Lena scans the street through the clouds of steam from her breath. Behind her, a police officer makes sure only residents enter the block. Those who leave are pressed for statements.

Two officers have joined Agnes in the flat along with the forensic team. Three police cars and one ambulance are parked in clumsy angles between the vehicles along the sidewalks, slowing down traffic to a zigzag crawl. Their lights turn the area into a spinning inferno of blues and reds.

The snowfall makes it impossible to see car number plates more than a dozen metres away, so Lena zips up her jacket and walks down the street, peering at the cars while whispering the license plate number she found on the receipt in the flat. Six damned characters and she struggles to remember them. Her short-term memory has always been bad, and lack of sleep does not help. The car probably will not be here, but staying in the flat was unbearable. This is a good excuse to get out.

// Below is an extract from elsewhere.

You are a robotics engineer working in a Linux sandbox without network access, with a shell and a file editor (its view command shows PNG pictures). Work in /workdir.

The phone in her pocket buzzes. She stops, digs it out, and shields the screen from the snow with her hand. Her superintendent calling from the headquarters in the city. She takes the call.

“Franke,” Lena says and continues down the sidewalk. Three more cars, then she will cross the street and double back.

“This is Gren,” her commander says. “Are you preparing the briefing?”

“I’m still at the scene.”

There is a long pause, but Lena knows what he will say. Gren wants her to set up the meeting, but he knows she wants to scour the area first. In the silence she hears the background mumble of the office, and she pictures Gren sitting straight-backed behind his desk, wearing his crisp shirt and his permanent, slightly pained grimace.

She checks the next number plate while she waits for Gren to respond. The superintendent is by-the-book and overprotective, but to his credit, he trusts and listens to his people.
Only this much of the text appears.